Why the prosecution? Why the milk police?

According to the federal Centers for Disease Control, consumption of raw milk products caused a couple hundred hospitalizations and two deaths in the eleven years following 1998.

That shows a risk, but it’s a risk a lot of people are willing to take. Those who drink raw milk claim “pasteurization destroys important nutrients, enzymes and beneficial bacterial.” By drinking raw milk they are trying to improve the health and well-being of their families.
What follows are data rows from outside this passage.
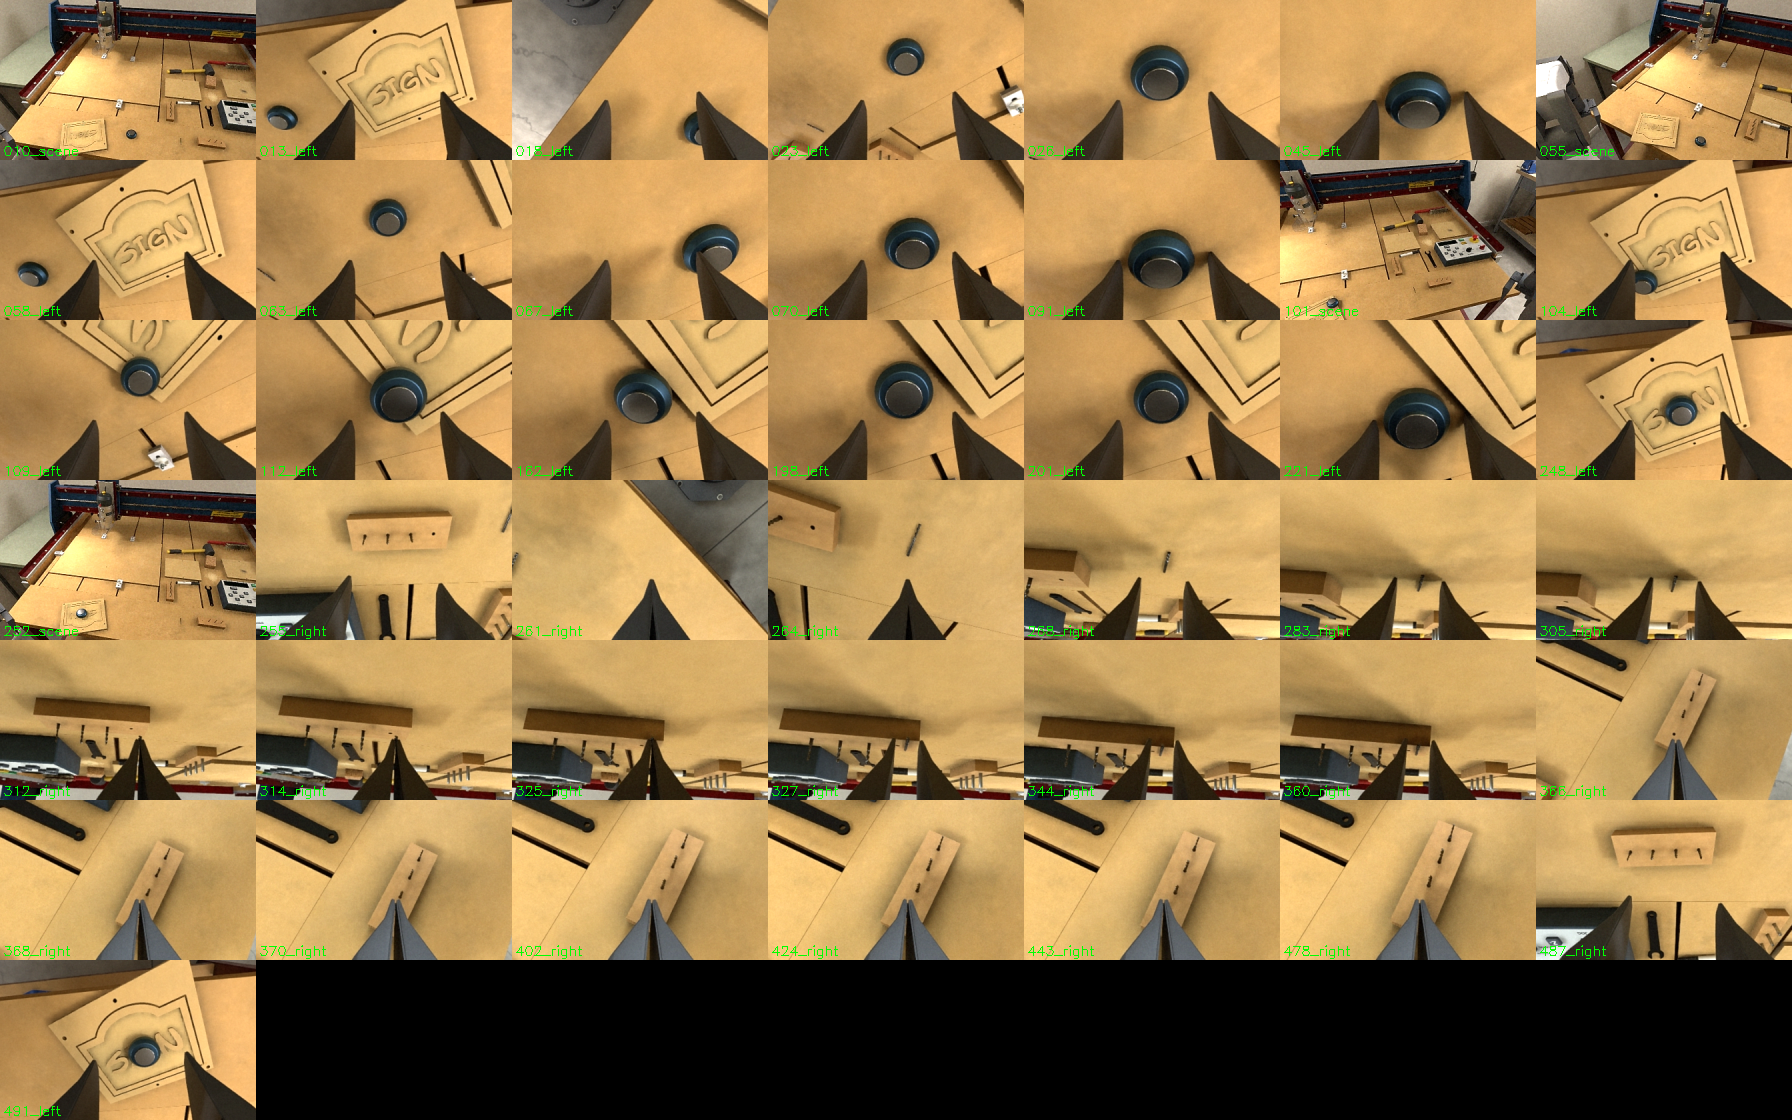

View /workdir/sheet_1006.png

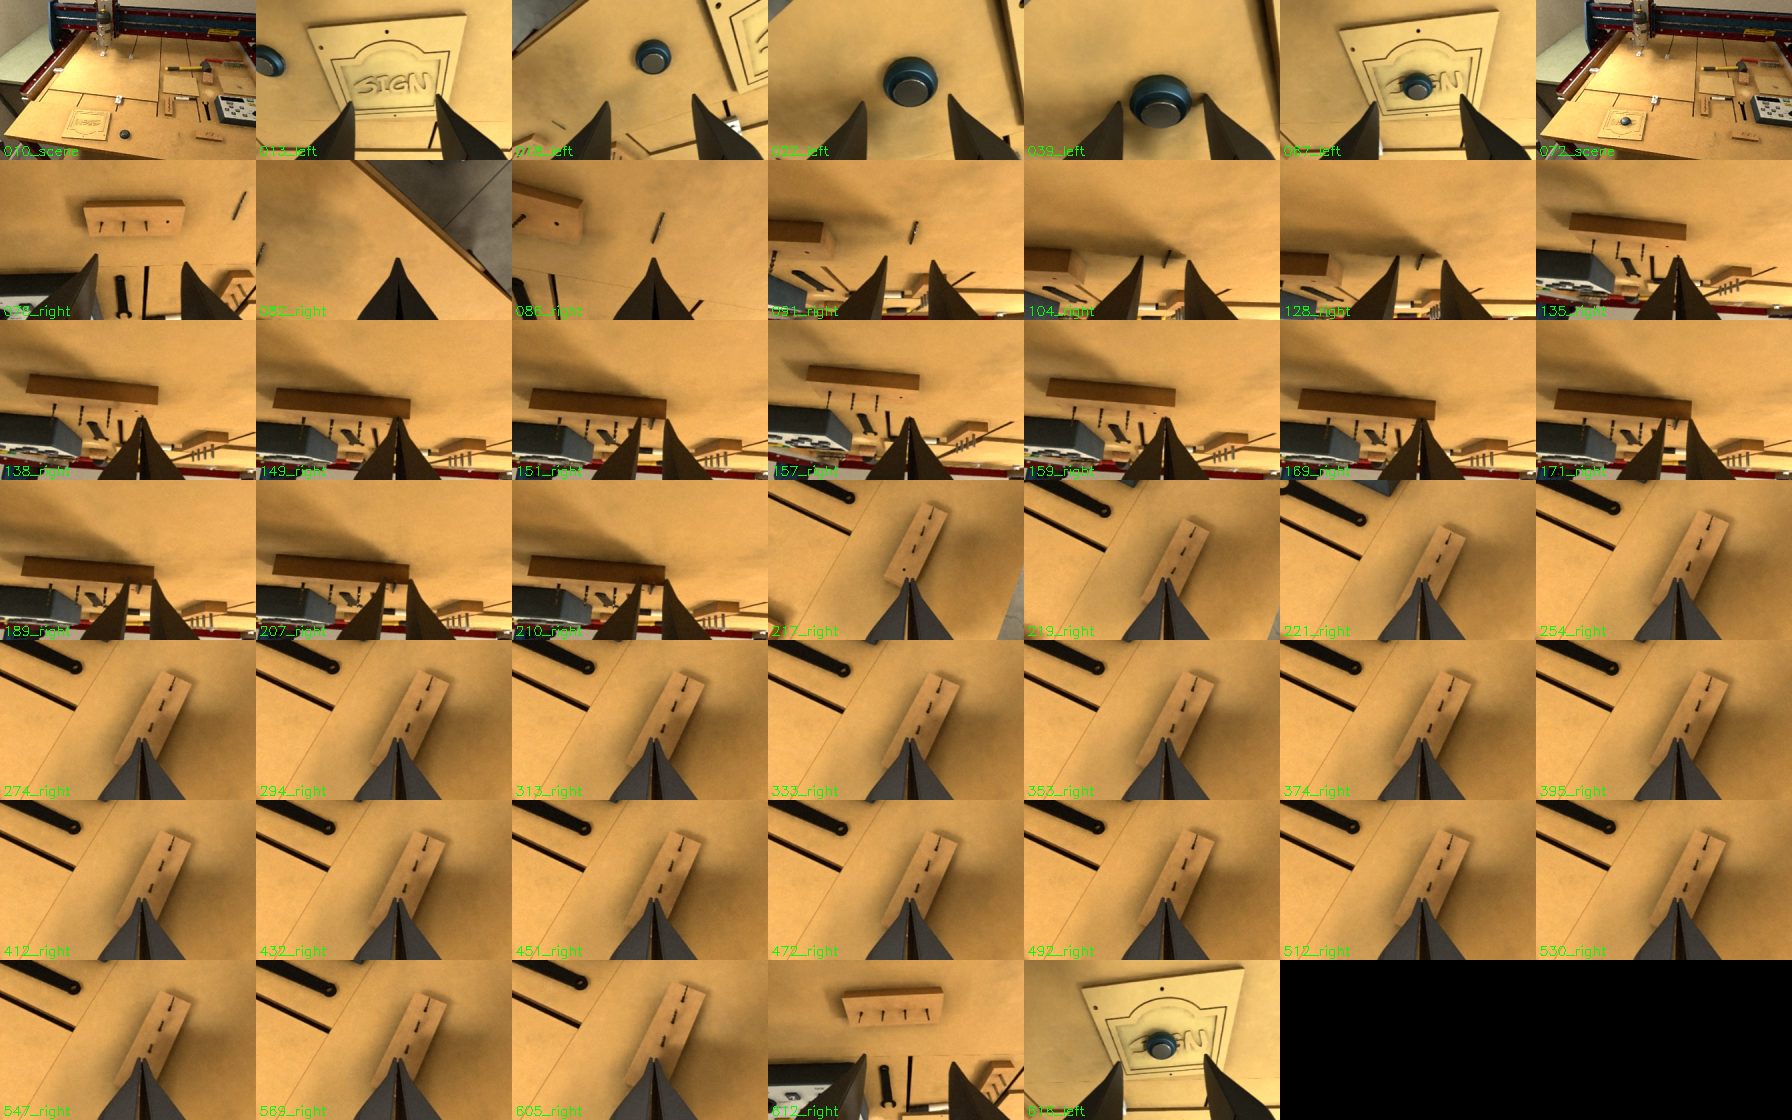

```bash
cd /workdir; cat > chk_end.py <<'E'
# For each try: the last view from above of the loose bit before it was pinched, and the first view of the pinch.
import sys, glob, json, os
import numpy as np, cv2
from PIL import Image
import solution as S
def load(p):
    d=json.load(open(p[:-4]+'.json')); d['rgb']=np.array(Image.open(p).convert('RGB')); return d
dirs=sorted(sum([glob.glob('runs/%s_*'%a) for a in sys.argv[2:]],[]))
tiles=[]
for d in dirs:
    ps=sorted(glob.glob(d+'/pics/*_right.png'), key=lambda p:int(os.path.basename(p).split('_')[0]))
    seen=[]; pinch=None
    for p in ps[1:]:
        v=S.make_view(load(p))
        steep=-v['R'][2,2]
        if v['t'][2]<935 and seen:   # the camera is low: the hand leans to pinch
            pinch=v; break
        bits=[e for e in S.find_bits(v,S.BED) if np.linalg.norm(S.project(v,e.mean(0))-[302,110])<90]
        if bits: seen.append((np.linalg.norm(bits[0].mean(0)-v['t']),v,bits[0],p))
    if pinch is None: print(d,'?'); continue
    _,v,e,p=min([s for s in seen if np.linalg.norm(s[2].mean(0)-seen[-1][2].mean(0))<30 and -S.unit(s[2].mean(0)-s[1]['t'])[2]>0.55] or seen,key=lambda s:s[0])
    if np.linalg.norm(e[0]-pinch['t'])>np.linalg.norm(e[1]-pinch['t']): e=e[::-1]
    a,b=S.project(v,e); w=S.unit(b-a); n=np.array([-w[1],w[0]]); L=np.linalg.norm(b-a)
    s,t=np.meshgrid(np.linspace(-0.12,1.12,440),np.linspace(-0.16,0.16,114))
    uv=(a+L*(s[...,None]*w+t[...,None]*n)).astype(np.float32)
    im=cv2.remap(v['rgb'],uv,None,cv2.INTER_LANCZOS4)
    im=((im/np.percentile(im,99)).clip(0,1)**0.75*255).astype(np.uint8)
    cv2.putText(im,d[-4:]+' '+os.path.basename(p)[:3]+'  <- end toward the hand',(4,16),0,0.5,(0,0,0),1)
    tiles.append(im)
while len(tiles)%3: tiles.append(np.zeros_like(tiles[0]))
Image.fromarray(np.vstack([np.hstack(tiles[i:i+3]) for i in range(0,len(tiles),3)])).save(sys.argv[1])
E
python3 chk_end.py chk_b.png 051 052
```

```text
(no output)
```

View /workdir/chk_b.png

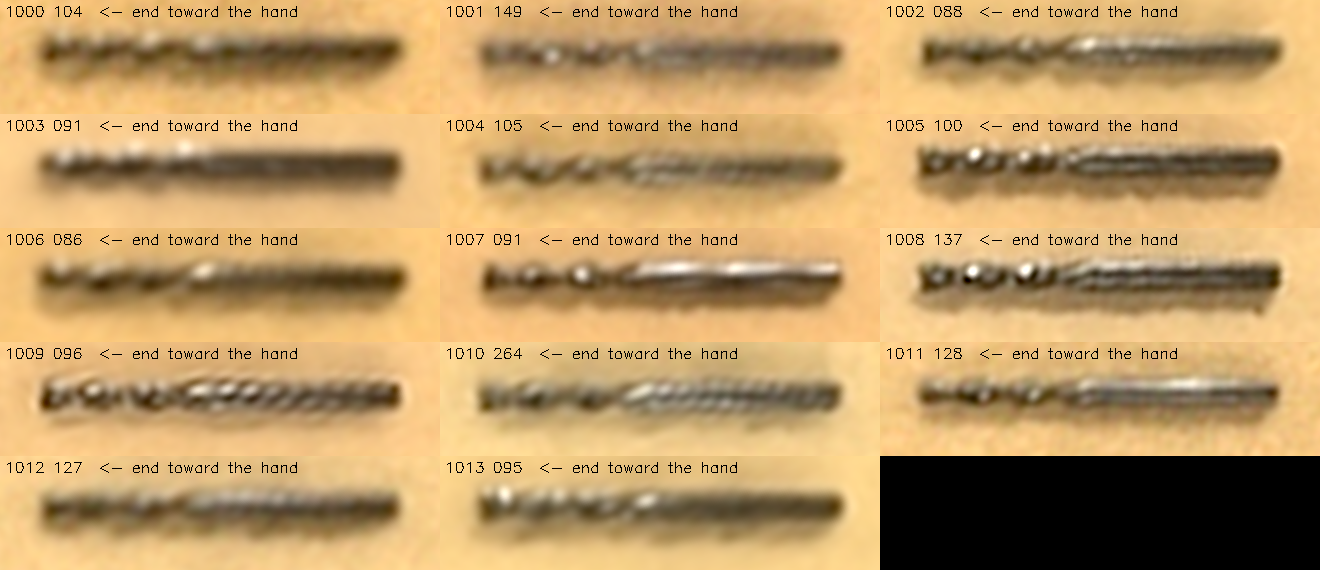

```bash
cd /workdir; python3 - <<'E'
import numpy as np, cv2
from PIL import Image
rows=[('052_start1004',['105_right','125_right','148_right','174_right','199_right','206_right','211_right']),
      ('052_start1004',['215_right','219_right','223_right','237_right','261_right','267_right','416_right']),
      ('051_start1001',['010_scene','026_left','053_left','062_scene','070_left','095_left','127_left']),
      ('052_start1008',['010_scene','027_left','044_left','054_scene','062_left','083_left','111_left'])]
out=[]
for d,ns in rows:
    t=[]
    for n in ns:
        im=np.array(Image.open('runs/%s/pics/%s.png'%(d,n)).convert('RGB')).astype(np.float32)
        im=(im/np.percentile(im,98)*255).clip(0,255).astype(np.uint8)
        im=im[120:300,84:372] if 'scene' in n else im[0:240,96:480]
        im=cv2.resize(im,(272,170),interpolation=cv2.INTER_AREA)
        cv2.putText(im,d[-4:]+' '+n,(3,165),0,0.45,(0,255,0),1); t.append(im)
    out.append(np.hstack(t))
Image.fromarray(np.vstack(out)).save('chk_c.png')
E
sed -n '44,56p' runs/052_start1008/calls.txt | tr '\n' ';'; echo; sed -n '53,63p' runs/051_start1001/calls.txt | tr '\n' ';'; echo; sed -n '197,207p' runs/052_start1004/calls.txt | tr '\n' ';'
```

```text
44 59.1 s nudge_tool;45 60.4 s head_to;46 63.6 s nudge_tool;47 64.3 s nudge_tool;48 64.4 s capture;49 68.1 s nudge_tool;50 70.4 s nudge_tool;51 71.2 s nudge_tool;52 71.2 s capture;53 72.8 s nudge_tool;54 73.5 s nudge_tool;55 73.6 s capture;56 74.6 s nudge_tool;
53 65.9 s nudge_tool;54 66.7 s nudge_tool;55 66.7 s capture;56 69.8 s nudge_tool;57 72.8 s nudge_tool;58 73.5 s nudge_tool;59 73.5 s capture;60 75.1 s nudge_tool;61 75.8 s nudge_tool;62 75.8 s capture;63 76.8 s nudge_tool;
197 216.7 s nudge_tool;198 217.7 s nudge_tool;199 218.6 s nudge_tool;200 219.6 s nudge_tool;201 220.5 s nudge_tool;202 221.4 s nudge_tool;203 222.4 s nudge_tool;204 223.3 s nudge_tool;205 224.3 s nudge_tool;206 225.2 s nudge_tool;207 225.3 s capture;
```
For millennia, people have thirstily consumed cow’s milk . . . like, right from the bovine udder. Pasteurization, wherein certain bacteria is killed, didn’t come along till the 19th century. Perhaps the fact that we’re alive today is evidence that raw milk can’t be all that bad for you.

Terry Flower traveled all the way from New Hampshire to see Schlangen’s trial. “I am very passionate about the fact that we need to be able to choose our own food,” Ms. Flower said. “In New Hampshire we can do that.”

Fortunately for Schlangen, a jury of three men and three women found him not guilty on all three counts. He now hopes to prevail against similar charges in another Minnesota county, where he’ll go to trial later this month.

Agree or disagree, but why not let free citizens educate themselves and make their own decisions?

This is Common Sense. I’m Paul Jacob.

7 replies on “Food Freedom”

Boy is this is a conversation that needs to be had in our country. People are very passionate about their own diets. And I am truly happy for people who like to shop at Rich Hippy stores and pay twice as much for half as much. But really, I don’t want to buy organic foods, and I like high yield grains (Borlaug’s GE crops). So do millions of people who live on a couple of dollars a day. And this man – and his jury of peers – is to be admired for defending… drinking milk.

Jury nullification is one of the last protections that we have inb this country against an out opf control government. The right of the jury to determine NOT just guilt or innocence, but whether the law ought to be an enforced law by using THAT factor to come to a verdict of “Not Guilty”. So important that it is written in to many state constitutions. And it p*sses off the judges for the juries to find out about it.
Tell 2 people.

The key is whether or not those who demand the right to make their own choices will accept the consequences of those choices.
How many of those who are injured by raw milk will sue the producers for failing to ‘warn’ them of the dangers of what they were consuming? As long as ‘buyer beware’ remains in force, then by all means let people make their choices.

Pat — I think the people going to the trouble to procure raw milk have done enough research on it to understand there is some risk, and to make their decision accordingly. I’ve not heard of any lawsuits against raw milk sellers.

My niece and her family belong to a “co-op” where they “own” a percentage of a cow, thus getting around some of the regs. (Alas, folks in other states have been busted for doing this very thing.) My sister and her husband buy whole milk directly from a local farmer. Yes, these people know what they are doing.

For my part, I grew up on whole milk. It took me a long time to get used to 2 percent when we got rid of the cow, when I was a teenager.

Now I drink no milk. I love eating dead cow, though. Preferably bought from a local farmer. Grass-fed and all. Gray market, no doubt.